Thursday, January 15, 2015
The Cato Institute has posted this short research brief in which a group of social scientists summarize this study recently published in the American Journal of Public Health titled "Medical Marijuana Laws and Suicides by Gender and Age." Here are excerpts from the research brief (with references removed and my emphasis added):
Our research examines the relationship between medical marijuana laws (hereafter MMLs) and suicides. While the majority of people who suffer from mental illness do not commit suicide, over 90 percent of those who do commit suicide have a diagnosable mental or substanceuse disorder. The relationship between marijuana use and suicide-related outcomes (e.g., depression, suicidal ideation, and suicide attempts) has been studied extensively, but there have been no previous attempts to estimate the relationship between medical marijuana laws and completed suicides, the tenth leading cause of death in the United States....
Our empirical analysis draws on data from the Centers for Disease Control from 1990 through 2007 to examine the relationship between legalizing medical marijuana and suicide rates. This empirical approach can be thought of as exploiting a “natural experiment” unrelated to comorbidities or personality.

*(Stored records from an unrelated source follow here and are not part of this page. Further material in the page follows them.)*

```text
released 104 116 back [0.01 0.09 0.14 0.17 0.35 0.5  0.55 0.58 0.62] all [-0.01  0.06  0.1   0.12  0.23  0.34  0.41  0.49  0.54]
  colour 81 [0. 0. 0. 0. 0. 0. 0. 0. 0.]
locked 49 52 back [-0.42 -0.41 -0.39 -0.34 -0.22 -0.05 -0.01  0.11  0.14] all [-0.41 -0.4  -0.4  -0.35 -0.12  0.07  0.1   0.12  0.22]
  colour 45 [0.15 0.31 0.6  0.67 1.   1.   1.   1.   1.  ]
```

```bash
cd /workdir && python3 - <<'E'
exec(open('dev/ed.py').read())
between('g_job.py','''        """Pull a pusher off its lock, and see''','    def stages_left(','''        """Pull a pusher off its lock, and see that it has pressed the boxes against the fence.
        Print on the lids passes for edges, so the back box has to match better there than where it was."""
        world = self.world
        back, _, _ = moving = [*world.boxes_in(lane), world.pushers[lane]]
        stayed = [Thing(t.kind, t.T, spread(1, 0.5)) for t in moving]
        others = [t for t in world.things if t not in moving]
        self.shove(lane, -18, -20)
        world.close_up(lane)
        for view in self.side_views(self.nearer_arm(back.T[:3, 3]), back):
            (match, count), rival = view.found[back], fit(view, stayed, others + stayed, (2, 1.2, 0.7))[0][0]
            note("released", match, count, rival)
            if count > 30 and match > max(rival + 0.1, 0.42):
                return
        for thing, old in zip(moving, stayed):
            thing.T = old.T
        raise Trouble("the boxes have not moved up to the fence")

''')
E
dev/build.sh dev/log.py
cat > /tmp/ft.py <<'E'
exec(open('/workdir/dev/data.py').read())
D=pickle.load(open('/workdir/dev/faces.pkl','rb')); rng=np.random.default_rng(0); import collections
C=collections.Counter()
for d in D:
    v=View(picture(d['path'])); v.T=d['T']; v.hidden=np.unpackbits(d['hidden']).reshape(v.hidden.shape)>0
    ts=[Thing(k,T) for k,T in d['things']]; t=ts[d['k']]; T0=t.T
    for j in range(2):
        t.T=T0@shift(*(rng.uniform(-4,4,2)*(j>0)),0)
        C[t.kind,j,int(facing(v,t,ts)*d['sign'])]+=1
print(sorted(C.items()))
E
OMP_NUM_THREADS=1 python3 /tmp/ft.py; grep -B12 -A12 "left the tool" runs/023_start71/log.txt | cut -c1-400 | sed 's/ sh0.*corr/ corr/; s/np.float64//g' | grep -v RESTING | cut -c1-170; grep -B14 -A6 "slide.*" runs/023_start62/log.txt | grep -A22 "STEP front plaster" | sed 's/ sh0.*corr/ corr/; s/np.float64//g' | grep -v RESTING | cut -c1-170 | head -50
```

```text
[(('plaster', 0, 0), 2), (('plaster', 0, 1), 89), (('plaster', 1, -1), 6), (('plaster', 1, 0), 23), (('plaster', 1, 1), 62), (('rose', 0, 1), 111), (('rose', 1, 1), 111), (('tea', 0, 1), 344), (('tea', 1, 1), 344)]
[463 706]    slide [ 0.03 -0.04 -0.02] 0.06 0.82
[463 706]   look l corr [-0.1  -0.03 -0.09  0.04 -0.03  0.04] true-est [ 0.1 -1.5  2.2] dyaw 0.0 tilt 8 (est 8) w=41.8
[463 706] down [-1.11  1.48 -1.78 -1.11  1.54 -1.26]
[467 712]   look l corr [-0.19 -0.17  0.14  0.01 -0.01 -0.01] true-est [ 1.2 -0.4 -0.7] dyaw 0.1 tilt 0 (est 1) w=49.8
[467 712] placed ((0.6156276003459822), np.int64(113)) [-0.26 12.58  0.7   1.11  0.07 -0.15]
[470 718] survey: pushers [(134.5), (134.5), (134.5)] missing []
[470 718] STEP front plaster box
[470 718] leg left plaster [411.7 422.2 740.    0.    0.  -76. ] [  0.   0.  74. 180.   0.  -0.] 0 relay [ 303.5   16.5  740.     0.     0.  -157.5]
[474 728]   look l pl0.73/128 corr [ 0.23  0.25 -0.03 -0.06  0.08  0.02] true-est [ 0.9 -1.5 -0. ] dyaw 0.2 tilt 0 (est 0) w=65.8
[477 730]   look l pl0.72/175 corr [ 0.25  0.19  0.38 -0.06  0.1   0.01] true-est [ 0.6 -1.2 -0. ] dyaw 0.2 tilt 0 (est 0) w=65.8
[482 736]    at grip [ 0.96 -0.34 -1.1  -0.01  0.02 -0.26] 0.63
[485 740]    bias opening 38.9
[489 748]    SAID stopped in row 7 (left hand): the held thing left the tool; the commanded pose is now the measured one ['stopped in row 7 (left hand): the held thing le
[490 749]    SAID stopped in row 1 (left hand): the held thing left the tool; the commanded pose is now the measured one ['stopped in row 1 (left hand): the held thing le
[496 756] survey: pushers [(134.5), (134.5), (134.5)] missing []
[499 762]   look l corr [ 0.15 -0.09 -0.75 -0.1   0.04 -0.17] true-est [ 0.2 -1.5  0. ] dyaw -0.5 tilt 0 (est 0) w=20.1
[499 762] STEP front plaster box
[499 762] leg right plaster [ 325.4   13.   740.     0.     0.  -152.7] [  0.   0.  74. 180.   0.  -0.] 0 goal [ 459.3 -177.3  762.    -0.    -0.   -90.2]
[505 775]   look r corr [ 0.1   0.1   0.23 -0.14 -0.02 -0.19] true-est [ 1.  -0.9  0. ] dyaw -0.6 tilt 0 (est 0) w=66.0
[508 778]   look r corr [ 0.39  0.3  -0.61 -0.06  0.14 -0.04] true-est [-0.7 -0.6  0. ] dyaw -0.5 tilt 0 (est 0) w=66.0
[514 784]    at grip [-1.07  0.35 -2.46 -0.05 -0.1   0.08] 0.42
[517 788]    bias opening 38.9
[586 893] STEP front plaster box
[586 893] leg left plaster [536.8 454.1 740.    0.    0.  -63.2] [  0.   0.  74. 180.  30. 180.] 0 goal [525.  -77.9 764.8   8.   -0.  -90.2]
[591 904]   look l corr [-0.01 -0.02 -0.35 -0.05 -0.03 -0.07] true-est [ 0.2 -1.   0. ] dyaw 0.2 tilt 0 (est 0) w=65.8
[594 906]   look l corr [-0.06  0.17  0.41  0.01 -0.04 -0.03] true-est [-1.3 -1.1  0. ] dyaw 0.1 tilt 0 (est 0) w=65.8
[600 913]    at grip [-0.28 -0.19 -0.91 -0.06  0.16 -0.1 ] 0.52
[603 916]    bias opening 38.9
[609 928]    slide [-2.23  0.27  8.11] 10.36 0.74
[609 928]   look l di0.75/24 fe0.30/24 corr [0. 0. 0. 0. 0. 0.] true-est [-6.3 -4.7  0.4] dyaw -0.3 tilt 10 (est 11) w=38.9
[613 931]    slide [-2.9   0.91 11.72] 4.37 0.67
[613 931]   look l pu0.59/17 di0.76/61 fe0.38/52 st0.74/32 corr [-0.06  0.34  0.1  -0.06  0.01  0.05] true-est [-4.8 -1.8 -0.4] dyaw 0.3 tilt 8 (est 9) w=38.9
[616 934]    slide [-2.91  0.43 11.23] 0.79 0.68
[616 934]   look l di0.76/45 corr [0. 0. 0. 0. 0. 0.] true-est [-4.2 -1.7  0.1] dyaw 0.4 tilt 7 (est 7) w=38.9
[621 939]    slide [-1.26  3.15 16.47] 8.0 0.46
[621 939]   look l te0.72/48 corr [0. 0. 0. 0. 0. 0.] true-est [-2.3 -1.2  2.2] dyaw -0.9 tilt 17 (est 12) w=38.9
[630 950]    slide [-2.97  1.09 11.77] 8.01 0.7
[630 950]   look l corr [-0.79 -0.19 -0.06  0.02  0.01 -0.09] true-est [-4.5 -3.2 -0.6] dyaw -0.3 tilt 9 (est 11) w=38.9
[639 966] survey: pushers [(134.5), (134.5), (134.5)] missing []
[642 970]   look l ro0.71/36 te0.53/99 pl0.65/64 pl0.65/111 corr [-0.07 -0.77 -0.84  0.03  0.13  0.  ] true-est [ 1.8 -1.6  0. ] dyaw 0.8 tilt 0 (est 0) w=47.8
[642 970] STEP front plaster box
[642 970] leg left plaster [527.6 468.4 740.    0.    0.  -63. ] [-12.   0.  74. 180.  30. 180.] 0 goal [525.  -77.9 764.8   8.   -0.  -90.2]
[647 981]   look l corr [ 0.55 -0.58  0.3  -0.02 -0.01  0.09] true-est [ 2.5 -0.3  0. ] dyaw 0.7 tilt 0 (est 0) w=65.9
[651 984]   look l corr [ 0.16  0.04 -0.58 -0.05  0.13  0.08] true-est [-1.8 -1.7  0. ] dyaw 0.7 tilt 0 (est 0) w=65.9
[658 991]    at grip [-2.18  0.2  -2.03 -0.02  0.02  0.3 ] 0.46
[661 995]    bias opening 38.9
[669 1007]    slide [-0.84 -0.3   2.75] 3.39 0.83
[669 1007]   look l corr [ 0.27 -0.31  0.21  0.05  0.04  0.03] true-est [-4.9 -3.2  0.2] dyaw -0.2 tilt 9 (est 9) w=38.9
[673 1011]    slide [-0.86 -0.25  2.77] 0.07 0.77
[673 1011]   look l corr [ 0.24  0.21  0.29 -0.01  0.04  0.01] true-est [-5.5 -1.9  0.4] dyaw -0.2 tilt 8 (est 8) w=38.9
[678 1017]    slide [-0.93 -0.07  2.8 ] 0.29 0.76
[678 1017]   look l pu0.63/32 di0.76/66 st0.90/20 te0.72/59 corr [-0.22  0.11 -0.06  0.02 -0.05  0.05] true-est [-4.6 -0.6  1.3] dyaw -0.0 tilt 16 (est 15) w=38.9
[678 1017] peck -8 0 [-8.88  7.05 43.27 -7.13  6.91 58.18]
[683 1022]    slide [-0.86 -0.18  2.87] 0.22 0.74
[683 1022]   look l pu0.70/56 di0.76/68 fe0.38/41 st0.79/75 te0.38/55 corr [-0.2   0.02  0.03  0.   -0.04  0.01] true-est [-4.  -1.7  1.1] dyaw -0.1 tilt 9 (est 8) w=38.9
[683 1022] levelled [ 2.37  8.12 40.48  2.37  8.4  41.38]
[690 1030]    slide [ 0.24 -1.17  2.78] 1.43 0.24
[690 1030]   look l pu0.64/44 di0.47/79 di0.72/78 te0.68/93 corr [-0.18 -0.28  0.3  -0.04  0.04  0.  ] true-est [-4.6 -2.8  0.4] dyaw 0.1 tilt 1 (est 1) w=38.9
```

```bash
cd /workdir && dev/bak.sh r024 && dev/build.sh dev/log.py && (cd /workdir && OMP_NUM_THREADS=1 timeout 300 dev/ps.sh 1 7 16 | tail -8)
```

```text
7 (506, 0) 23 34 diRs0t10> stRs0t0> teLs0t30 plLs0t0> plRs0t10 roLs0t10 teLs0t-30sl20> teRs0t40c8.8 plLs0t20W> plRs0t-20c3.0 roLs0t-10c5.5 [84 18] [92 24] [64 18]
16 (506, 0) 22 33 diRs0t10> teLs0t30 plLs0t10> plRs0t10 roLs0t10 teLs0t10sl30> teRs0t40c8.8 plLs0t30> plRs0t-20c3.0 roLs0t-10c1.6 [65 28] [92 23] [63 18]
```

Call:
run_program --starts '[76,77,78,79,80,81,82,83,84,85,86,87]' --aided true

Our results suggest that the passage of a MML is associated with an almost 5 percent reduction in the total suicide rate.
When we examine the relationship between legalization and suicides by gender and age, we find evidence that MMLs are associated with decreased suicides among 20- through 29-year-old males and among 30- through 39-year-old males. This result is consistent with registry data from Arizona, Colorado, and Montana showing that most medical marijuana patients are male, and that roughly half are under the age of 40....
We conclude that the legalization of medical marijuana leads to fewer suicides among young adult males. This result is consistent with the oft-voiced, but controversial, claim that marijuana can be used to cope with depression and anxiety caused by stressful life events. However, the result may, at least in part, be attributable to the reduction in alcohol consumption among young adults that appears to accompany the legalization of medical marijuana.
Our study is relevant to the ongoing debate surrounding marijuana legalization for medical or recreational purposes. Opponents of these policy changes contend that any increase in marijuana use is undesirable. Yet our research suggests the public-health benefits of legalization may outweigh the costs.